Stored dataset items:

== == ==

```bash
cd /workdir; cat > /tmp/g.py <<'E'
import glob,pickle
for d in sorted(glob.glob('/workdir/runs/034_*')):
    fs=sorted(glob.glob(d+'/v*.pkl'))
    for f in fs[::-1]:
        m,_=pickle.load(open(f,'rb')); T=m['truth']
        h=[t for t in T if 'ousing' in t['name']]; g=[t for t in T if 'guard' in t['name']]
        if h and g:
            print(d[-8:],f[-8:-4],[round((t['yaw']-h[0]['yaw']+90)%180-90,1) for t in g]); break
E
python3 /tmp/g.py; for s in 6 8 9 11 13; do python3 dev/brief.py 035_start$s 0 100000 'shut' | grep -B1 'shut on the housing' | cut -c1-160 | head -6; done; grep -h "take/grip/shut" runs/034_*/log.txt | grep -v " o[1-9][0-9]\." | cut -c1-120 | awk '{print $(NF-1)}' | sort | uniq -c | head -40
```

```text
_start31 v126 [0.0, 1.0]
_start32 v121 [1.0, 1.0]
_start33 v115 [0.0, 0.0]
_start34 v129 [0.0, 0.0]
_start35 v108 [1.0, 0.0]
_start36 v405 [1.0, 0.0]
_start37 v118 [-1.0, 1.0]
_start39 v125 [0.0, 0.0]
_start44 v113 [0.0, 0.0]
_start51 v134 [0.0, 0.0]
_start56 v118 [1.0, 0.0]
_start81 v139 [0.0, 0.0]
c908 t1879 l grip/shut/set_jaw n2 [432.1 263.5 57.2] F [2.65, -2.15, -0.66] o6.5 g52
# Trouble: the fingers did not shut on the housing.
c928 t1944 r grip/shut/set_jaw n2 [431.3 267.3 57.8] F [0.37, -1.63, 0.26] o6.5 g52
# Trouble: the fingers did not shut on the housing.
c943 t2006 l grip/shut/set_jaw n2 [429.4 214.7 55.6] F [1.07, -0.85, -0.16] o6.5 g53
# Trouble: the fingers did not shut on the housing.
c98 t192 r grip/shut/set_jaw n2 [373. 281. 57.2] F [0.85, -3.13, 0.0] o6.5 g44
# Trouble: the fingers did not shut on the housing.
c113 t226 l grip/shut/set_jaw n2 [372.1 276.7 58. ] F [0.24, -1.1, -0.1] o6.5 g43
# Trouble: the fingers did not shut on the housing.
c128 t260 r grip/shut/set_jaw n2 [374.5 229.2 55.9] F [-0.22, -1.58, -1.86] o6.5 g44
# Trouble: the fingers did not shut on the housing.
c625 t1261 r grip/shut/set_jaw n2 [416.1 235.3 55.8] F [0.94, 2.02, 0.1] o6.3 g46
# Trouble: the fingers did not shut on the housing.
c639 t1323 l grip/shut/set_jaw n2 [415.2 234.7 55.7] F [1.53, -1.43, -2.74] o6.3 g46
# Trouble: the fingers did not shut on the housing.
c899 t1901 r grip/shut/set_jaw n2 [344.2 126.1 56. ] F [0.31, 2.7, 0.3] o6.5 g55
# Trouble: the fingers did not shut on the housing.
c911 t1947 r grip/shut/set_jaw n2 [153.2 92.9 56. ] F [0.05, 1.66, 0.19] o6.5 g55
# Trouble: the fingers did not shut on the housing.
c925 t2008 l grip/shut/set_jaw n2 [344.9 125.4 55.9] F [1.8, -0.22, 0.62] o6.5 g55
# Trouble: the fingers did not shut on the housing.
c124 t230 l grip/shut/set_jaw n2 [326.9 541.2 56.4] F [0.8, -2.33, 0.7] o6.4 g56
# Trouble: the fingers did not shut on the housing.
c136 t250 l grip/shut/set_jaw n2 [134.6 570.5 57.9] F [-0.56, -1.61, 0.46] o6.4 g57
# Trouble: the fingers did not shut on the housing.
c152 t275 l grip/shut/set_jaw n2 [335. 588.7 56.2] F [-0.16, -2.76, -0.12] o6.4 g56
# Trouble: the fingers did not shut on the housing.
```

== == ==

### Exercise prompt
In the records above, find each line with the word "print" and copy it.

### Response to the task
            print(d[-8:],f[-8:-4],[round((t['yaw']-h[0]['yaw']+90)%180-90,1) for t in g]); break
python3 /tmp/g.py; for s in 6 8 9 11 13; do python3 dev/brief.py 035_start$s 0 100000 'shut' | grep -B1 'shut on the housing' | cut -c1-160 | head -6; done; grep -h "take/grip/shut" runs/034_*/log.txt | grep -v " o[1-9][0-9]\." | cut -c1-120 | awk '{print $(NF-1)}' | sort | uniq -c | head -40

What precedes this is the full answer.